By Sylvia A. Ezenwa, JD

In this increasingly digital age, the use of information technology has become the key to running a successful business. Companies, both large and small, now strive for a virtual, paperless office. This is an office in which e-mail is the preferred method of communication; a website is the quintessential marketing tool; an electronic database stores client information; and alternative media, such as backup tapes, archive e-mail and other inactive electronic files.

But technology is ever-changing, threatening to leave many business owners behind, as they struggle to first, understand the technology; and then, decide how best to use it in their businesses.Lawyers and judges face similar challenges, especially at trial, where incriminating documents and records—whether paper or electronic—can influence the outcome of a case. Suppose your orthotics and prosthetics practice is sued by a former patient complaining of an improperly fitted prosthesis. But several months before trial, you inadvertently delete an e-mail sent to you by an associate prosthetist in your office, which made reference to some of the difficulties the associate faced during the patient's fitting. The deleted e-mail was an electronic record, and might have helped the patient prove her case at trial. So the judge is left scrambling to determine if the e-mail can be recovered from an alternative source, such as restored backup tapes, and what sanctions to impose on your practice for the destruction of an electronic record.

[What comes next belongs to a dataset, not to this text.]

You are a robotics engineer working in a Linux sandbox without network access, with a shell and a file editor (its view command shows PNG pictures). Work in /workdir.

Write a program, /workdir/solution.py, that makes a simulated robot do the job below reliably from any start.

An O&P practice, like any other healthcare provider, is susceptible to litigation by patients who are dissatisfied with the care they received. So it is incumbent upon you to develop a company policy for the retention of electronic records before your practice faces a lawsuit. If you do not, and important electronic records are intentionally or inadvertently destroyed, it will cost you—either in time (maybe, in prison!) or money. The question is: How much will it cost? This article will answer that question.

The Sarbanes-Oxley Act

Enron. WorldCom. Adelphia. Just a few of the companies whose officers and directors have been prosecuted for allegedly bilking shareholders and investors out of millions of dollars, with questionable accounting and auditing practices, insider trading, and related white-collar crimes. In an effort to stem the tide of corporate fraud, Congress, in 2002, passed the Sarbanes-Oxley Act, which aims to protect investors in publicly traded companies by making officers and directors accountable for the accuracy and reliability of financial disclosures required by the securities laws (e.g., annual or quarterly reports). 1

It is a violation of § 802 of the Sarbanes-Oxley Act to knowingly alter, destroy, conceal, or falsify any record or document with the intent to impede, obstruct, or influence a federal investigation. 2 Likewise, it is a violation of § 1102 of the Act to corruptly alter, destroy, or conceal a record or document with the intent to impair its availability for use in an official proceeding, such as a trial. 3

Should you be worried about the Sarbanes-Oxley Act? Yes, if your practice is a publicly traded company, and if the electronic record that you altered or destroyed pertained to a financial disclosure required by the securities laws. If prosecuted, you could face a considerable fine, a prison term of up to 20 years, or both. 4

Your Duty to Preserve Evidence

But if your company is not publicly traded, must you still avoid the destruction of electronic records? Absolutely. Because separate from statutes passed by Congress or state legislatures, there is a " common law duty" to preserve relevant evidence . 5 A " common law duty " does not come from any statute like the Sarbanes-Oxley Act; rather, it is developed by judges in different court cases over time. Moreover, only relevant evidence needs to be preserved, that is any evidence that could help prove your opponent's allegations at trial.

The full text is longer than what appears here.